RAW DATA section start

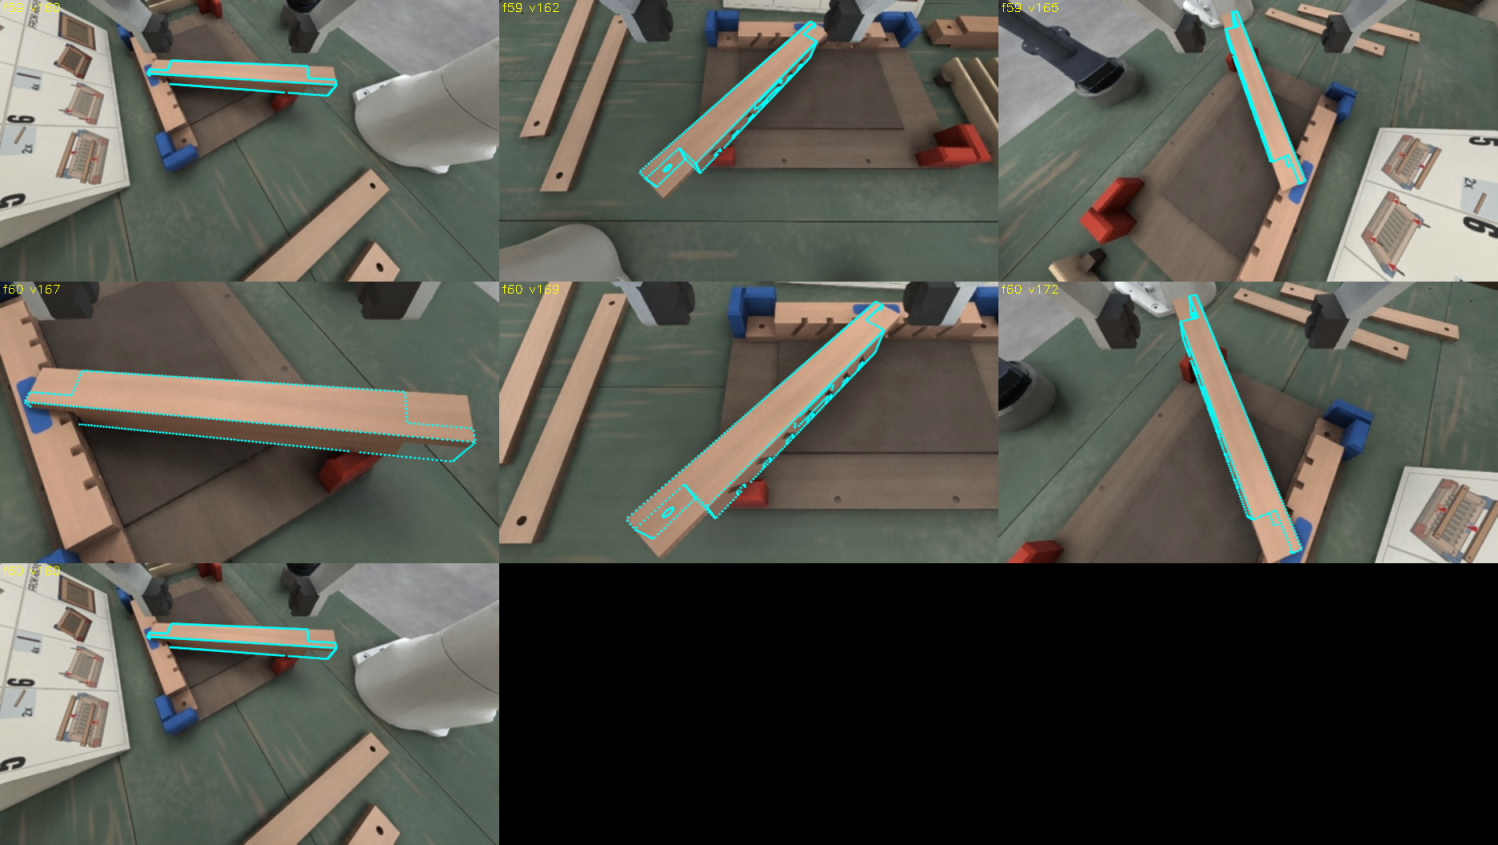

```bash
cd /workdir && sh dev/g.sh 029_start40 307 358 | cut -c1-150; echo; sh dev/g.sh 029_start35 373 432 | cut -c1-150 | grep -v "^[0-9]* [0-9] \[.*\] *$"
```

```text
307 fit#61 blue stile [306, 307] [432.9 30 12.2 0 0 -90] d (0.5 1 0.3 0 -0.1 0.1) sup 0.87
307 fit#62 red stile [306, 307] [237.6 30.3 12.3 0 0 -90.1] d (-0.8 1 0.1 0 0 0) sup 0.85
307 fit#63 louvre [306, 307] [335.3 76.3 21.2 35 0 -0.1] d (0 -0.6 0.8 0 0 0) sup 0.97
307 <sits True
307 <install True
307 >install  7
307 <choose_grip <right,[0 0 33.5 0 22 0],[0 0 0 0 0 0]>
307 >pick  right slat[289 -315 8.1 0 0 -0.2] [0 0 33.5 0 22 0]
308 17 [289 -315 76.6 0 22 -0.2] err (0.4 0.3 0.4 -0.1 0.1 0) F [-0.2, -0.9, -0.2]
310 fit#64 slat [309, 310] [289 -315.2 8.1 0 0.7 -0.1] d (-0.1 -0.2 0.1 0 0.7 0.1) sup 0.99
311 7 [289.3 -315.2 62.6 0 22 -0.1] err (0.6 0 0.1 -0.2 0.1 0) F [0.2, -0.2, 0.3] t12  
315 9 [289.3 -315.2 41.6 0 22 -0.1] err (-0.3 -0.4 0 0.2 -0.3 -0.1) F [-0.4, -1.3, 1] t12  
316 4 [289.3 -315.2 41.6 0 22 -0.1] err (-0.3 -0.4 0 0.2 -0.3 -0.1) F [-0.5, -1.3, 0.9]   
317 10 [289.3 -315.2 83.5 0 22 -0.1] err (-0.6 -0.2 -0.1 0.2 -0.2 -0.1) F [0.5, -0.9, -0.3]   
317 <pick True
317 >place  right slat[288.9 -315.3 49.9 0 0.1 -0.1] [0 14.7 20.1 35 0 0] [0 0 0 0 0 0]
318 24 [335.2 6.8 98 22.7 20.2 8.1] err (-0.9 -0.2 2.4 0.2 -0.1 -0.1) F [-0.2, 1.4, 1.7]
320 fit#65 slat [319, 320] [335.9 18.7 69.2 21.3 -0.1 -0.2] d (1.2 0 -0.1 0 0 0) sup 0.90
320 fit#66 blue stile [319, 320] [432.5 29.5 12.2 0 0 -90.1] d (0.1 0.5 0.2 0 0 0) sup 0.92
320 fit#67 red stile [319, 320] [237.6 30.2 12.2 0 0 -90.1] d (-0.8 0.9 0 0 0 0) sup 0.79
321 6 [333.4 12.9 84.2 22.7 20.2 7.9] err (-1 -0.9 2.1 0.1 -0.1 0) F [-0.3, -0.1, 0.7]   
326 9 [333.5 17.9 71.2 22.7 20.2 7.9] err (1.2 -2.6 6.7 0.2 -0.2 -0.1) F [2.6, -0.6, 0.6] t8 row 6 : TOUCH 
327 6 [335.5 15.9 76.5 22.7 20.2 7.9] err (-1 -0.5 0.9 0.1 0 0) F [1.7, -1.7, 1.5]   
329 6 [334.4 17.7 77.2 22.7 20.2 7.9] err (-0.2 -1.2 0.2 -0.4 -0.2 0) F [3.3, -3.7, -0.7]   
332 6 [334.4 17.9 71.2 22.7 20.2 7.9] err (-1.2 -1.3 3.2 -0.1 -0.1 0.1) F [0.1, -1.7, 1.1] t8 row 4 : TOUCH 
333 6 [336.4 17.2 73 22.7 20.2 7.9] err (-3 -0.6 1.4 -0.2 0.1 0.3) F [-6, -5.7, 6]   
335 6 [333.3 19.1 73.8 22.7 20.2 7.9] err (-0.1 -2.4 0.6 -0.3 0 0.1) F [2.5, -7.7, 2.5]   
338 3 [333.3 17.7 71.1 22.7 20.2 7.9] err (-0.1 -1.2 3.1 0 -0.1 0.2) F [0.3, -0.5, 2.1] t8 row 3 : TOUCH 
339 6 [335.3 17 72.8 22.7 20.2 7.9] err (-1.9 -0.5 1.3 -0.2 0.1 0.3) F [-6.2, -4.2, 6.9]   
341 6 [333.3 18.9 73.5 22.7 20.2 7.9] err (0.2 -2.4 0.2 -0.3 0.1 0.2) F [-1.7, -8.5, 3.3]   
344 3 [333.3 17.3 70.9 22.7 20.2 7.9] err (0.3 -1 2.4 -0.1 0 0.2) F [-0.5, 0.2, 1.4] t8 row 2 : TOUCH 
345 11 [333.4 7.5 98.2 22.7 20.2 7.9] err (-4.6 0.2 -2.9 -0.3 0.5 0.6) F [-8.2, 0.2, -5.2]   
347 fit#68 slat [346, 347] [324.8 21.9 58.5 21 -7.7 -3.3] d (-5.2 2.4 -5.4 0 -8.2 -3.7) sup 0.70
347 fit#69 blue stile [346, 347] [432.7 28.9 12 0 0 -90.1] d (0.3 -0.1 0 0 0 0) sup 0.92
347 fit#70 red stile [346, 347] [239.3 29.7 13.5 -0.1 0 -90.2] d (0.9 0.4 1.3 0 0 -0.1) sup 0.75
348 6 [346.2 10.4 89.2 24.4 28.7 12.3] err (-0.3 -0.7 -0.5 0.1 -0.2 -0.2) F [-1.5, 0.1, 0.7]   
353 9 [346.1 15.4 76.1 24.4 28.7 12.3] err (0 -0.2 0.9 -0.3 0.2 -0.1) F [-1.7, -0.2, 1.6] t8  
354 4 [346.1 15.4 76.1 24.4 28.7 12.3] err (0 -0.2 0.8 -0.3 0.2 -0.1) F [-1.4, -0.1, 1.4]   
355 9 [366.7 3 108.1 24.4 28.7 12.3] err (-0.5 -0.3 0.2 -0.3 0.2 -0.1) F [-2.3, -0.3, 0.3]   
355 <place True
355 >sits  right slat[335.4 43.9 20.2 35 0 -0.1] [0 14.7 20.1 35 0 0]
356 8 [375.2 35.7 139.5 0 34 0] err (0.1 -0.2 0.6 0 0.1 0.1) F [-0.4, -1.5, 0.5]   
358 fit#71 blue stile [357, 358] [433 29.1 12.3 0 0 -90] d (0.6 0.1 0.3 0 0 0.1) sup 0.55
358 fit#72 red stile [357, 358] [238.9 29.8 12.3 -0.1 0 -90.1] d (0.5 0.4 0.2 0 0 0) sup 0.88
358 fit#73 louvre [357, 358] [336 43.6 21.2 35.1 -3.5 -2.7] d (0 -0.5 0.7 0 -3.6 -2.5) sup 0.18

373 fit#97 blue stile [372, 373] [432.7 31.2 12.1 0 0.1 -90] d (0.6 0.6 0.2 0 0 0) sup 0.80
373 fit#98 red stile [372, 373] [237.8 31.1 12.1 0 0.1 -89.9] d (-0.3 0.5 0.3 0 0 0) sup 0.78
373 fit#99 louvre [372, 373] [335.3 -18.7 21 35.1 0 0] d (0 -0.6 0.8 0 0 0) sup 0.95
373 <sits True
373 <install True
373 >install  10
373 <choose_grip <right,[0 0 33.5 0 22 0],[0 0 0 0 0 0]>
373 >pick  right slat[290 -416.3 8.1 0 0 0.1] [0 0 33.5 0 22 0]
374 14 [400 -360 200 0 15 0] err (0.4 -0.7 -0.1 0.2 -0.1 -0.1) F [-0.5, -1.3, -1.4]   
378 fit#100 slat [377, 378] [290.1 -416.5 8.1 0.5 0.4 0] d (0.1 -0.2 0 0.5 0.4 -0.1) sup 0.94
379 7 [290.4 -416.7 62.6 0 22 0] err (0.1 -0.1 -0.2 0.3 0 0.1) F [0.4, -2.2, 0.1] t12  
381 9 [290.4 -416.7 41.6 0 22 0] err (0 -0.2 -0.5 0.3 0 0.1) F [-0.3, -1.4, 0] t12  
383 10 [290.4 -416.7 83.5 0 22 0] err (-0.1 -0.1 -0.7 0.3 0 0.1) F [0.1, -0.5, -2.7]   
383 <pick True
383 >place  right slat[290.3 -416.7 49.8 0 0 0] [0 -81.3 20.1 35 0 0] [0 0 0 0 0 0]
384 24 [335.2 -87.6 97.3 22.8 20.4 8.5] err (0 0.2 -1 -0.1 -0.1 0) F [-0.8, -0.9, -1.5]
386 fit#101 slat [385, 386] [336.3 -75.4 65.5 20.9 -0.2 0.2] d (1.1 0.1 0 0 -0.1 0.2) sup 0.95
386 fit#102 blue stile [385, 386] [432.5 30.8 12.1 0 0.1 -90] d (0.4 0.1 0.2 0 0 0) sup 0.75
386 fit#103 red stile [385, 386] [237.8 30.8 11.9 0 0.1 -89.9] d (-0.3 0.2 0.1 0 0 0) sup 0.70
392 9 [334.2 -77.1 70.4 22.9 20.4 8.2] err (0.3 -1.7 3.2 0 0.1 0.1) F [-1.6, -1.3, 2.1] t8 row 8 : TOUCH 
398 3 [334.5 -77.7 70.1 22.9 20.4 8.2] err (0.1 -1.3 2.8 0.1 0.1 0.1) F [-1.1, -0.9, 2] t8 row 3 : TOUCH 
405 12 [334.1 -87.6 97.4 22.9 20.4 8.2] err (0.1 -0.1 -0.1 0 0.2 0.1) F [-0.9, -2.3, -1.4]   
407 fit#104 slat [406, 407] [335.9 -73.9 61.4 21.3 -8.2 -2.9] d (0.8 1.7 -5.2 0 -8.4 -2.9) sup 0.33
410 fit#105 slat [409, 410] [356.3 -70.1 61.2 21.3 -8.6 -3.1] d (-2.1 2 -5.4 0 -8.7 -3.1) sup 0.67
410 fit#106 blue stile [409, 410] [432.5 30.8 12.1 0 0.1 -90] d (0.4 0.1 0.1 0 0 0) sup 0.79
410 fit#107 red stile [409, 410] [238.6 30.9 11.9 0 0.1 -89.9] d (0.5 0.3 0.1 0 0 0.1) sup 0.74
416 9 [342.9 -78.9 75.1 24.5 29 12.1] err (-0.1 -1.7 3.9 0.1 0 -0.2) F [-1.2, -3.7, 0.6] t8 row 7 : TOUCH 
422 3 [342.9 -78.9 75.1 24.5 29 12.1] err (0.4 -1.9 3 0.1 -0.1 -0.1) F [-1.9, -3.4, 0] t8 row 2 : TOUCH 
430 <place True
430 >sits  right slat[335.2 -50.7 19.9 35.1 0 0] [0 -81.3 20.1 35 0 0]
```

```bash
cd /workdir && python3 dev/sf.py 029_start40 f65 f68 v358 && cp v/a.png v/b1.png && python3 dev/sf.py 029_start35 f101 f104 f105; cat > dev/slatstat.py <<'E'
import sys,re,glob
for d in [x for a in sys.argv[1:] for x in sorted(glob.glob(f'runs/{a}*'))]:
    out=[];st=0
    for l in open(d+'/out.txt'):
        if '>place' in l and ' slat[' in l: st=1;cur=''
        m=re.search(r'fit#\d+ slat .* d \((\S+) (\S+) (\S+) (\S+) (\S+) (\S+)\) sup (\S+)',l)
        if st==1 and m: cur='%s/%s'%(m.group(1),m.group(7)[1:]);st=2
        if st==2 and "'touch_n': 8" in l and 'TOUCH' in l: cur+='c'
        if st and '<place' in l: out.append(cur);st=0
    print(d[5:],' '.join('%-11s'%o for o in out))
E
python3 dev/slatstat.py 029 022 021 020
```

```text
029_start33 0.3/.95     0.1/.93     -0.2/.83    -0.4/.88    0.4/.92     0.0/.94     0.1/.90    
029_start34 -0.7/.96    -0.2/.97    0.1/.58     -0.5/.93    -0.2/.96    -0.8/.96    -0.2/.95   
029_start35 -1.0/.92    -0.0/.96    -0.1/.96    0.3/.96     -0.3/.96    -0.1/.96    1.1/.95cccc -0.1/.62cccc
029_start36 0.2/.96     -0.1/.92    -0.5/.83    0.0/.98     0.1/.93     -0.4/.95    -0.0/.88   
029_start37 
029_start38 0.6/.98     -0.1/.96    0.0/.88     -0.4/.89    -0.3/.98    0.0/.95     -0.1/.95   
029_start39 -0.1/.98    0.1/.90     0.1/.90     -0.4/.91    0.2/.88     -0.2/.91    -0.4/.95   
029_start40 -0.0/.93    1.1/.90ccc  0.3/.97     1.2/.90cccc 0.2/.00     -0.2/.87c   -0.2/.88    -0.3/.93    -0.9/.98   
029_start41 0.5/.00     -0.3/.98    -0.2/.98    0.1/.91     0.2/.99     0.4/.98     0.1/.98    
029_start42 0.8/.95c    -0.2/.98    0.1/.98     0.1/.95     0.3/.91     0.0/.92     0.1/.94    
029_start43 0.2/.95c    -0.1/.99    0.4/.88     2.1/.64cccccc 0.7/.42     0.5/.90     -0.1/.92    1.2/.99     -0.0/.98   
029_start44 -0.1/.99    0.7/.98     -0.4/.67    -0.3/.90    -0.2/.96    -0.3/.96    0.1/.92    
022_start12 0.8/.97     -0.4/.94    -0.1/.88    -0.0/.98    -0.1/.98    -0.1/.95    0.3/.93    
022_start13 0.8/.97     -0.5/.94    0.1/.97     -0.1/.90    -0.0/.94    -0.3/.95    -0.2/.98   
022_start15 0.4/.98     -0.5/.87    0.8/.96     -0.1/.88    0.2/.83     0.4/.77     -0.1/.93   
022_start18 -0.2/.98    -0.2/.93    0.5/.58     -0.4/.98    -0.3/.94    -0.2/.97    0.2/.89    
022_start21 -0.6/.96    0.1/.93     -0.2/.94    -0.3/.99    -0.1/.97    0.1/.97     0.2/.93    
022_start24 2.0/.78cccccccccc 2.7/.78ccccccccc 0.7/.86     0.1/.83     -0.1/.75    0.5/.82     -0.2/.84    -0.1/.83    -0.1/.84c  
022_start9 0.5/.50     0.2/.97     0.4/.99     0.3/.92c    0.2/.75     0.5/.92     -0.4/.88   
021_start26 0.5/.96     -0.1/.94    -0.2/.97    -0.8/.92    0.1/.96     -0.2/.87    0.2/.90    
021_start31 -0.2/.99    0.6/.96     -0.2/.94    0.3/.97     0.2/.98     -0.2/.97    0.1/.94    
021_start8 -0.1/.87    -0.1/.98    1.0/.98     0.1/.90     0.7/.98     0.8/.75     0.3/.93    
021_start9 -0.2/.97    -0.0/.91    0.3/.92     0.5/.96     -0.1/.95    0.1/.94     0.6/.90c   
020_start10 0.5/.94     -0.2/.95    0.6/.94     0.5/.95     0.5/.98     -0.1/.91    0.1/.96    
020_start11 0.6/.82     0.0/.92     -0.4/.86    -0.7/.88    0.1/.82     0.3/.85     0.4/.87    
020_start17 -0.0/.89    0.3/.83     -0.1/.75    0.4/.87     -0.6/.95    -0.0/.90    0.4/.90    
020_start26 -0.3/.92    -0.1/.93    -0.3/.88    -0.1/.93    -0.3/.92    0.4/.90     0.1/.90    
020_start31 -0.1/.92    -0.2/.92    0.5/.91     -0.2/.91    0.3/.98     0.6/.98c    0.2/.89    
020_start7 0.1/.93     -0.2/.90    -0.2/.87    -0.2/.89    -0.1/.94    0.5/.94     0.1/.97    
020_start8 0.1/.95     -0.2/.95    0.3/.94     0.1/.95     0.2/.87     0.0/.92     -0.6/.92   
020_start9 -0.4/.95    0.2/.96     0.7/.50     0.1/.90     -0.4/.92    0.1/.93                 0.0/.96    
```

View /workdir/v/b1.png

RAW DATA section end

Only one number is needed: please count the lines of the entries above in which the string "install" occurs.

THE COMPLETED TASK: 4